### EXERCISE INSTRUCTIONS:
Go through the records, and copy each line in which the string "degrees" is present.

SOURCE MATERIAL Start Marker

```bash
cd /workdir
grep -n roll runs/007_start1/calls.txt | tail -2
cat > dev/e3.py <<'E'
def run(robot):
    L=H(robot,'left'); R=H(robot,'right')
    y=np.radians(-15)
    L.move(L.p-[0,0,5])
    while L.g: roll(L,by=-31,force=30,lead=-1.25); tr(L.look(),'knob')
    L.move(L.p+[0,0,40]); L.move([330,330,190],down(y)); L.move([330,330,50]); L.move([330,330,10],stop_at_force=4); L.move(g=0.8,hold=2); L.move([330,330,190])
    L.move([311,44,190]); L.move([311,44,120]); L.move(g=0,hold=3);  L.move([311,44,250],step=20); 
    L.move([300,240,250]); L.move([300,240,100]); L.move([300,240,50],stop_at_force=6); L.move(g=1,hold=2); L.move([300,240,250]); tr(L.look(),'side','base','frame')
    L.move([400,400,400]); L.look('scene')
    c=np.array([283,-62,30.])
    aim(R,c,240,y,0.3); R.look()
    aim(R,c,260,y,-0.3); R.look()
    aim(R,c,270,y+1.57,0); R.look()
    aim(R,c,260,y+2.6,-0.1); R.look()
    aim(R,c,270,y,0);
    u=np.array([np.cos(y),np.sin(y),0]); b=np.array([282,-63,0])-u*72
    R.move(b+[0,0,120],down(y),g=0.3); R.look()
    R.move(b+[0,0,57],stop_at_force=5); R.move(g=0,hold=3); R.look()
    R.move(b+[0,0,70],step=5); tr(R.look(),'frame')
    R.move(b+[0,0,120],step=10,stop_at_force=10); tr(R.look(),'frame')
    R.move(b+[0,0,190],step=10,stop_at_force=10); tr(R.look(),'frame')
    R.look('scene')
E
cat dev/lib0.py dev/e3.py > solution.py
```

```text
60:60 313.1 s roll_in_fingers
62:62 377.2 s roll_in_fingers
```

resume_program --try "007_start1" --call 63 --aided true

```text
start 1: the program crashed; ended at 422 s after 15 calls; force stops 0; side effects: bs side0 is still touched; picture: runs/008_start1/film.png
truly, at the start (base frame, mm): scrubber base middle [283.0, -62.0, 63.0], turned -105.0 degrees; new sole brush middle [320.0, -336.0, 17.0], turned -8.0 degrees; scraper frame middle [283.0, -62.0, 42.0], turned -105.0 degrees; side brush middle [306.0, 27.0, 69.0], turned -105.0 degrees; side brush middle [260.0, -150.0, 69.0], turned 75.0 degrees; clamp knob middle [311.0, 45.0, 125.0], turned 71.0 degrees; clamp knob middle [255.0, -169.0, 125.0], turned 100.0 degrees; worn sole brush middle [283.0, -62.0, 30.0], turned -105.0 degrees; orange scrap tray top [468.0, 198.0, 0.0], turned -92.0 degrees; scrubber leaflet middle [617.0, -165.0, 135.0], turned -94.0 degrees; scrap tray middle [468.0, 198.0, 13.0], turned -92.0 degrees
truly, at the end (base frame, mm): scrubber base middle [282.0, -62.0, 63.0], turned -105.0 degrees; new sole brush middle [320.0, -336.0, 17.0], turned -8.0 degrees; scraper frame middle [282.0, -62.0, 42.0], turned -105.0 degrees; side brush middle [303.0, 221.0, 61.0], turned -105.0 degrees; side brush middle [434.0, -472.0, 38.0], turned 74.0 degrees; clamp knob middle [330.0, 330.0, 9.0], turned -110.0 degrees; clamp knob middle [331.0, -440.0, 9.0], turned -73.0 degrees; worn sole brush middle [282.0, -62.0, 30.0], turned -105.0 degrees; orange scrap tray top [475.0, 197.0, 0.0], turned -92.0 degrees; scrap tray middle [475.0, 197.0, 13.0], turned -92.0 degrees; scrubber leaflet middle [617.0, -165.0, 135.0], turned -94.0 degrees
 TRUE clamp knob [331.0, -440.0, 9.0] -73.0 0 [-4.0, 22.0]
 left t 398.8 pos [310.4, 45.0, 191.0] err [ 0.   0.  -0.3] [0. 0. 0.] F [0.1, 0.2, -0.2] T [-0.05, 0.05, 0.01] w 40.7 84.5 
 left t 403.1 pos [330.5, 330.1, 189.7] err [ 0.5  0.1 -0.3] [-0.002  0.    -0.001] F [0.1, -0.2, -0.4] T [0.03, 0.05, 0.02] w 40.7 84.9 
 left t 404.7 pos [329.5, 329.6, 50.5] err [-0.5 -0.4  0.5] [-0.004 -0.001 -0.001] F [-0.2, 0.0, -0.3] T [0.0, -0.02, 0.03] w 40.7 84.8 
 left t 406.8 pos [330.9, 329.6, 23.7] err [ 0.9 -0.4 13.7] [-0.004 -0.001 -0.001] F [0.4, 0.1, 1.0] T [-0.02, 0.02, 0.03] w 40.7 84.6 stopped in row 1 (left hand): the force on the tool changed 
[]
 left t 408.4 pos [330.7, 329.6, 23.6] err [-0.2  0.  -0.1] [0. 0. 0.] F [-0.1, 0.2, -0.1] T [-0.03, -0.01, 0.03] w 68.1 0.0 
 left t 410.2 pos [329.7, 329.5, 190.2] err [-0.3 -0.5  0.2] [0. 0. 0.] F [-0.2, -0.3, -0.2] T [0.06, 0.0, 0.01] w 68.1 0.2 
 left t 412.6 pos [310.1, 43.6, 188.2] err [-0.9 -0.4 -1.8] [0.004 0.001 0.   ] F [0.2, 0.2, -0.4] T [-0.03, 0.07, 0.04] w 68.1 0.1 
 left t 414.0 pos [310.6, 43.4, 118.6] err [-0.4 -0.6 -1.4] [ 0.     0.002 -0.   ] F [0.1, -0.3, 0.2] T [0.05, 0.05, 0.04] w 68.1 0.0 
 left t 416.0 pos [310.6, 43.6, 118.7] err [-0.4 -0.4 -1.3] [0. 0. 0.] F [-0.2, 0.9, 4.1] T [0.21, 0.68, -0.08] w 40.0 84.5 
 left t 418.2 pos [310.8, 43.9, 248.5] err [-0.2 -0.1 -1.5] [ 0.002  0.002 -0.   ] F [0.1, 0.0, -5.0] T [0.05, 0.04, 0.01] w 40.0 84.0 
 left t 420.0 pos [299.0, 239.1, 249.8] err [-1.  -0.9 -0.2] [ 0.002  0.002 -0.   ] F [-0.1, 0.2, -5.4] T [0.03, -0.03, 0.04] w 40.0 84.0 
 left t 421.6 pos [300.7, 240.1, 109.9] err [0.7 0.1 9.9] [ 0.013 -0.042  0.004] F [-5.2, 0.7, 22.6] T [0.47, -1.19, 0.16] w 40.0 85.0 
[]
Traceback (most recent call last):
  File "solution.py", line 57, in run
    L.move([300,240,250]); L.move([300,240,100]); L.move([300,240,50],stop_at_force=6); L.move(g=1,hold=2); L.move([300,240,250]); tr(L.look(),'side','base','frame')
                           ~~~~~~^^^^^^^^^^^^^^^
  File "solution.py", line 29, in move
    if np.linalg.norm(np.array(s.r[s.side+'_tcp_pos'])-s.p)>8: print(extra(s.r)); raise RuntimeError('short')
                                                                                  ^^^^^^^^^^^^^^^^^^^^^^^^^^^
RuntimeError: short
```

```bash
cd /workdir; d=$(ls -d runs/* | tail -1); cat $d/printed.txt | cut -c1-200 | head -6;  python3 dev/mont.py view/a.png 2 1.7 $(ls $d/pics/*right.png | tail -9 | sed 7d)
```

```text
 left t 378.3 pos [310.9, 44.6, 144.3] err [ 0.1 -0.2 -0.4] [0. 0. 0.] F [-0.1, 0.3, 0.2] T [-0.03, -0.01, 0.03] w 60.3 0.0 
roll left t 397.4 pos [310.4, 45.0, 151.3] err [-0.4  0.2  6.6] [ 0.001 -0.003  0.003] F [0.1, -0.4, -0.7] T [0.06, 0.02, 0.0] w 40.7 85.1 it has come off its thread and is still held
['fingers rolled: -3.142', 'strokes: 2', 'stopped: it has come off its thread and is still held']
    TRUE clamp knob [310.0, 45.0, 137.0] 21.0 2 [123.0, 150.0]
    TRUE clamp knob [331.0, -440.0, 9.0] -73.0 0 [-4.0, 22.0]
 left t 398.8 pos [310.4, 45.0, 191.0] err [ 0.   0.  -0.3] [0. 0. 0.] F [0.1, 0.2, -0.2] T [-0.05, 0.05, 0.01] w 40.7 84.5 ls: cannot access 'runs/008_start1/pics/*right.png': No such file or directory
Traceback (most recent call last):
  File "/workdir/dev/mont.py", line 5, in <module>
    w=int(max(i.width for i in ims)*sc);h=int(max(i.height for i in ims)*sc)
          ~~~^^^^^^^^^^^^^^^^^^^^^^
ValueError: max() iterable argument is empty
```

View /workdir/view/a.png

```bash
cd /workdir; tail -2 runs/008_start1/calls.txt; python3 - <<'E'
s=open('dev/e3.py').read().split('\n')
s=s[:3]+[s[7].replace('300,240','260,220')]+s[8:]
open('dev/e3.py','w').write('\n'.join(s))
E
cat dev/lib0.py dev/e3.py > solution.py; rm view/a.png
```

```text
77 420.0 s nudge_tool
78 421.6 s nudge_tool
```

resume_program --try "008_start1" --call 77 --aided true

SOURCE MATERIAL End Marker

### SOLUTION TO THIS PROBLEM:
truly, at the start (base frame, mm): scrubber base middle [283.0, -62.0, 63.0], turned -105.0 degrees; new sole brush middle [320.0, -336.0, 17.0], turned -8.0 degrees; scraper frame middle [283.0, -62.0, 42.0], turned -105.0 degrees; side brush middle [306.0, 27.0, 69.0], turned -105.0 degrees; side brush middle [260.0, -150.0, 69.0], turned 75.0 degrees; clamp knob middle [311.0, 45.0, 125.0], turned 71.0 degrees; clamp knob middle [255.0, -169.0, 125.0], turned 100.0 degrees; worn sole brush middle [283.0, -62.0, 30.0], turned -105.0 degrees; orange scrap tray top [468.0, 198.0, 0.0], turned -92.0 degrees; scrubber leaflet middle [617.0, -165.0, 135.0], turned -94.0 degrees; scrap tray middle [468.0, 198.0, 13.0], turned -92.0 degrees
truly, at the end (base frame, mm): scrubber base middle [282.0, -62.0, 63.0], turned -105.0 degrees; new sole brush middle [320.0, -336.0, 17.0], turned -8.0 degrees; scraper frame middle [282.0, -62.0, 42.0], turned -105.0 degrees; side brush middle [303.0, 221.0, 61.0], turned -105.0 degrees; side brush middle [434.0, -472.0, 38.0], turned 74.0 degrees; clamp knob middle [330.0, 330.0, 9.0], turned -110.0 degrees; clamp knob middle [331.0, -440.0, 9.0], turned -73.0 degrees; worn sole brush middle [282.0, -62.0, 30.0], turned -105.0 degrees; orange scrap tray top [475.0, 197.0, 0.0], turned -92.0 degrees; scrap tray middle [475.0, 197.0, 13.0], turned -92.0 degrees; scrubber leaflet middle [617.0, -165.0, 135.0], turned -94.0 degrees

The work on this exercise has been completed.